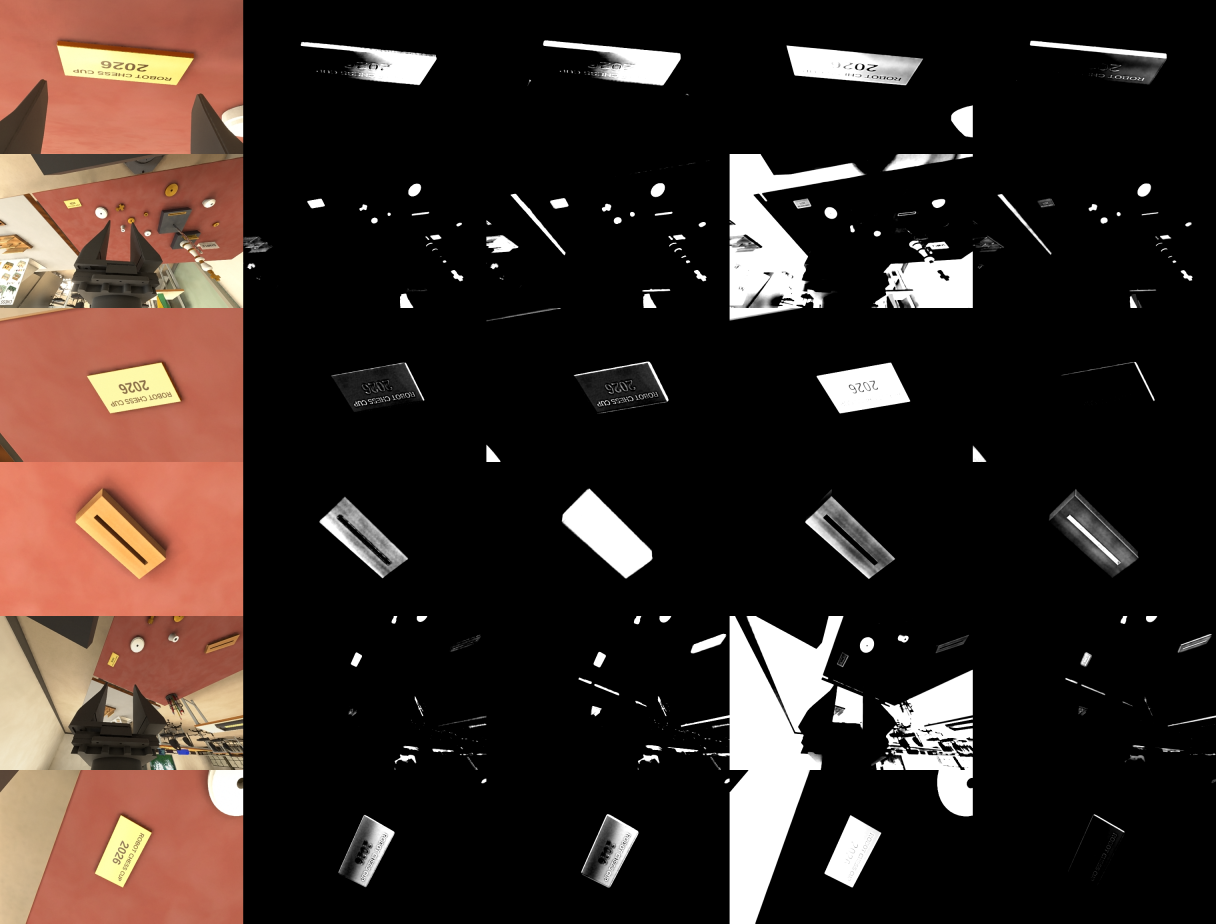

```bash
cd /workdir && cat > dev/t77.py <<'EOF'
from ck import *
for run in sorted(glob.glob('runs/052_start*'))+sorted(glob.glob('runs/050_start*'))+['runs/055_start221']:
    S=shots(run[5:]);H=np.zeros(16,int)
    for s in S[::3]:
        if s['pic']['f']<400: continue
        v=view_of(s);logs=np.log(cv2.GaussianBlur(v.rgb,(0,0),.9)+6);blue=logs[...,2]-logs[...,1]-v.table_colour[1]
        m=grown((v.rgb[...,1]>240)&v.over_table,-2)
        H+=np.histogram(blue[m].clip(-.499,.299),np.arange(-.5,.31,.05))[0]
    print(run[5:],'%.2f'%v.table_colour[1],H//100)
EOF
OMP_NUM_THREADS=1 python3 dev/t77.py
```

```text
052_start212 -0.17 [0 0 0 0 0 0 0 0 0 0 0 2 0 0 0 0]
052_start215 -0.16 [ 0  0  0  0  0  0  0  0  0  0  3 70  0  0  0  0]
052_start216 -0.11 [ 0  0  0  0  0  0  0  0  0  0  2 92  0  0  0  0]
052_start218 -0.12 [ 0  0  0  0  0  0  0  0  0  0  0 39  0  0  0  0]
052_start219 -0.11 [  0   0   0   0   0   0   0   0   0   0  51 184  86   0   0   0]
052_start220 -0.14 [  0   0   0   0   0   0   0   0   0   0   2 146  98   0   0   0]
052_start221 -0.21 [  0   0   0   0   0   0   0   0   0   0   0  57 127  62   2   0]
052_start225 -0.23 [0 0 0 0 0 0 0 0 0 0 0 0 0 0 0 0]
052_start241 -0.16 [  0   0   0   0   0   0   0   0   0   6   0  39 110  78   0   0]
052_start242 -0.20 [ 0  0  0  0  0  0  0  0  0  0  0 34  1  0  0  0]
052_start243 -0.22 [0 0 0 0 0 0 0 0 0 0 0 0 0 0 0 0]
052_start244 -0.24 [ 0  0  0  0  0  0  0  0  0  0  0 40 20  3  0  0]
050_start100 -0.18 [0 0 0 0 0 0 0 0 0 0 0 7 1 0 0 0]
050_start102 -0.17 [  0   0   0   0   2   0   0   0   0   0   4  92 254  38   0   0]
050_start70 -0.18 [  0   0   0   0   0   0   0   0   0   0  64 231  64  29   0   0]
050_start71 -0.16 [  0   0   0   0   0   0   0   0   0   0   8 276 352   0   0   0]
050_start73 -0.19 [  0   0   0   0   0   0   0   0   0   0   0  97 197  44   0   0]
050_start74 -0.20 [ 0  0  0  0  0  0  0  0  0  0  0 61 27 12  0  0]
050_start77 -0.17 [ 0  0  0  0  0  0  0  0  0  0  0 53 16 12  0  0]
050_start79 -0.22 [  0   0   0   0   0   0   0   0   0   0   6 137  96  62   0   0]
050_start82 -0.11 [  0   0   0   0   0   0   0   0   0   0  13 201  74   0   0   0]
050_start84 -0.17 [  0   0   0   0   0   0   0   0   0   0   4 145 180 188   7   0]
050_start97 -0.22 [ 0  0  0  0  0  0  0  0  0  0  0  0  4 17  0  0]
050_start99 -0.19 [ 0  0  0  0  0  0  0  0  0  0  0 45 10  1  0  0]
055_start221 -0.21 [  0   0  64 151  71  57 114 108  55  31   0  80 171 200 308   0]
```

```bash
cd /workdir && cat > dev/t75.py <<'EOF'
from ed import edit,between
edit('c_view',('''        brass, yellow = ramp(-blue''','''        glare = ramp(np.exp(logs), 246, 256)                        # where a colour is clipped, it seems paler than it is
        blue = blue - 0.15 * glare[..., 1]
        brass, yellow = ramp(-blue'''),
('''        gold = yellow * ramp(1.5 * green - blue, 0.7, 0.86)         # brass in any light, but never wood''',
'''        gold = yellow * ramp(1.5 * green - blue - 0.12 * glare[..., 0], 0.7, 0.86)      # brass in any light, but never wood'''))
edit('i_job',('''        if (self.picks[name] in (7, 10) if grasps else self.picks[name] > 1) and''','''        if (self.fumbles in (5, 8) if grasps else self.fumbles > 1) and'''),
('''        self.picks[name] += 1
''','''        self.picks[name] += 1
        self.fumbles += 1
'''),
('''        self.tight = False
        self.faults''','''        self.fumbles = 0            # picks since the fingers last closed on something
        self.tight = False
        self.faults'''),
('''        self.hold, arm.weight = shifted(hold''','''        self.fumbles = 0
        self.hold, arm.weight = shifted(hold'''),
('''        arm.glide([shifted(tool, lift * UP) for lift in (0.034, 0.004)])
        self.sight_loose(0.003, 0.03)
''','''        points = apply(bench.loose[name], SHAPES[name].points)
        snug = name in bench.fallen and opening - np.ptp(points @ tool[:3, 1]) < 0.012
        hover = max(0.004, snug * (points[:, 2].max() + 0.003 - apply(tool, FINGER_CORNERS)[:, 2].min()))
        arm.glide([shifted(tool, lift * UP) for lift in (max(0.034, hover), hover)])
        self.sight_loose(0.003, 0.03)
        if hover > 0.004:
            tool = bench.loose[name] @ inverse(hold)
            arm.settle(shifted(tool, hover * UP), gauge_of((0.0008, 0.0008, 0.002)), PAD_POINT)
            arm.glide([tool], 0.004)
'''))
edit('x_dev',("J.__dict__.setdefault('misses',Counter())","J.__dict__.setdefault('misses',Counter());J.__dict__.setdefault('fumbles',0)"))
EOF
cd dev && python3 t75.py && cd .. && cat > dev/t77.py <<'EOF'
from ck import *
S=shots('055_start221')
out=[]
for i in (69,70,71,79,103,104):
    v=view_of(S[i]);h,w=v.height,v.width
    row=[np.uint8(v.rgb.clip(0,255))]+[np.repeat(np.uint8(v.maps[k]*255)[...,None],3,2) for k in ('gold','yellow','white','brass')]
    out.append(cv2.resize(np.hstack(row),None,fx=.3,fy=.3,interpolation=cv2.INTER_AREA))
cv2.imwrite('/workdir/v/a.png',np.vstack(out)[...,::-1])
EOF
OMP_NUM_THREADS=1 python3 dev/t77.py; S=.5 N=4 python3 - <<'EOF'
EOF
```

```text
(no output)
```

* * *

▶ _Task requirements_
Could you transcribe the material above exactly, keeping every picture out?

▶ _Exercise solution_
```bash
cd /workdir && cat > dev/t77.py <<'EOF'
from ck import *
for run in sorted(glob.glob('runs/052_start*'))+sorted(glob.glob('runs/050_start*'))+['runs/055_start221']:
    S=shots(run[5:]);H=np.zeros(16,int)
    for s in S[::3]:
        if s['pic']['f']<400: continue
        v=view_of(s);logs=np.log(cv2.GaussianBlur(v.rgb,(0,0),.9)+6);blue=logs[...,2]-logs[...,1]-v.table_colour[1]
        m=grown((v.rgb[...,1]>240)&v.over_table,-2)
        H+=np.histogram(blue[m].clip(-.499,.299),np.arange(-.5,.31,.05))[0]
    print(run[5:],'%.2f'%v.table_colour[1],H//100)
EOF
OMP_NUM_THREADS=1 python3 dev/t77.py
```

```text
052_start212 -0.17 [0 0 0 0 0 0 0 0 0 0 0 2 0 0 0 0]
052_start215 -0.16 [ 0  0  0  0  0  0  0  0  0  0  3 70  0  0  0  0]
052_start216 -0.11 [ 0  0  0  0  0  0  0  0  0  0  2 92  0  0  0  0]
052_start218 -0.12 [ 0  0  0  0  0  0  0  0  0  0  0 39  0  0  0  0]
052_start219 -0.11 [  0   0   0   0   0   0   0   0   0   0  51 184  86   0   0   0]
052_start220 -0.14 [  0   0   0   0   0   0   0   0   0   0   2 146  98   0   0   0]
052_start221 -0.21 [  0   0   0   0   0   0   0   0   0   0   0  57 127  62   2   0]
052_start225 -0.23 [0 0 0 0 0 0 0 0 0 0 0 0 0 0 0 0]
052_start241 -0.16 [  0   0   0   0   0   0   0   0   0   6   0  39 110  78   0   0]
052_start242 -0.20 [ 0  0  0  0  0  0  0  0  0  0  0 34  1  0  0  0]
052_start243 -0.22 [0 0 0 0 0 0 0 0 0 0 0 0 0 0 0 0]
052_start244 -0.24 [ 0  0  0  0  0  0  0  0  0  0  0 40 20  3  0  0]
050_start100 -0.18 [0 0 0 0 0 0 0 0 0 0 0 7 1 0 0 0]
050_start102 -0.17 [  0   0   0   0   2   0   0   0   0   0   4  92 254  38   0   0]
050_start70 -0.18 [  0   0   0   0   0   0   0   0   0   0  64 231  64  29   0   0]
050_start71 -0.16 [  0   0   0   0   0   0   0   0   0   0   8 276 352   0   0   0]
050_start73 -0.19 [  0   0   0   0   0   0   0   0   0   0   0  97 197  44   0   0]
050_start74 -0.20 [ 0  0  0  0  0  0  0  0  0  0  0 61 27 12  0  0]
050_start77 -0.17 [ 0  0  0  0  0  0  0  0  0  0  0 53 16 12  0  0]
050_start79 -0.22 [  0   0   0   0   0   0   0   0   0   0   6 137  96  62   0   0]
050_start82 -0.11 [  0   0   0   0   0   0   0   0   0   0  13 201  74   0   0   0]
050_start84 -0.17 [  0   0   0   0   0   0   0   0   0   0   4 145 180 188   7   0]
050_start97 -0.22 [ 0  0  0  0  0  0  0  0  0  0  0  0  4 17  0  0]
050_start99 -0.19 [ 0  0  0  0  0  0  0  0  0  0  0 45 10  1  0  0]
055_start221 -0.21 [  0   0  64 151  71  57 114 108  55  31   0  80 171 200 308   0]
```

```bash
cd /workdir && cat > dev/t75.py <<'EOF'
from ed import edit,between
edit('c_view',('''        brass, yellow = ramp(-blue''','''        glare = ramp(np.exp(logs), 246, 256)                        # where a colour is clipped, it seems paler than it is
        blue = blue - 0.15 * glare[..., 1]
        brass, yellow = ramp(-blue'''),
('''        gold = yellow * ramp(1.5 * green - blue, 0.7, 0.86)         # brass in any light, but never wood''',
'''        gold = yellow * ramp(1.5 * green - blue - 0.12 * glare[..., 0], 0.7, 0.86)      # brass in any light, but never wood'''))
edit('i_job',('''        if (self.picks[name] in (7, 10) if grasps else self.picks[name] > 1) and''','''        if (self.fumbles in (5, 8) if grasps else self.fumbles > 1) and'''),
('''        self.picks[name] += 1
''','''        self.picks[name] += 1
        self.fumbles += 1
'''),
('''        self.tight = False
        self.faults''','''        self.fumbles = 0            # picks since the fingers last closed on something
        self.tight = False
        self.faults'''),
('''        self.hold, arm.weight = shifted(hold''','''        self.fumbles = 0
        self.hold, arm.weight = shifted(hold'''),
('''        arm.glide([shifted(tool, lift * UP) for lift in (0.034, 0.004)])
        self.sight_loose(0.003, 0.03)
''','''        points = apply(bench.loose[name], SHAPES[name].points)
        snug = name in bench.fallen and opening - np.ptp(points @ tool[:3, 1]) < 0.012
        hover = max(0.004, snug * (points[:, 2].max() + 0.003 - apply(tool, FINGER_CORNERS)[:, 2].min()))
        arm.glide([shifted(tool, lift * UP) for lift in (max(0.034, hover), hover)])
        self.sight_loose(0.003, 0.03)
        if hover > 0.004:
            tool = bench.loose[name] @ inverse(hold)
            arm.settle(shifted(tool, hover * UP), gauge_of((0.0008, 0.0008, 0.002)), PAD_POINT)
            arm.glide([tool], 0.004)
'''))
edit('x_dev',("J.__dict__.setdefault('misses',Counter())","J.__dict__.setdefault('misses',Counter());J.__dict__.setdefault('fumbles',0)"))
EOF
cd dev && python3 t75.py && cd .. && cat > dev/t77.py <<'EOF'
from ck import *
S=shots('055_start221')
out=[]
for i in (69,70,71,79,103,104):
    v=view_of(S[i]);h,w=v.height,v.width
    row=[np.uint8(v.rgb.clip(0,255))]+[np.repeat(np.uint8(v.maps[k]*255)[...,None],3,2) for k in ('gold','yellow','white','brass')]
    out.append(cv2.resize(np.hstack(row),None,fx=.3,fy=.3,interpolation=cv2.INTER_AREA))
cv2.imwrite('/workdir/v/a.png',np.vstack(out)[...,::-1])
EOF
OMP_NUM_THREADS=1 python3 dev/t77.py; S=.5 N=4 python3 - <<'EOF'
EOF
```

```text
(no output)
```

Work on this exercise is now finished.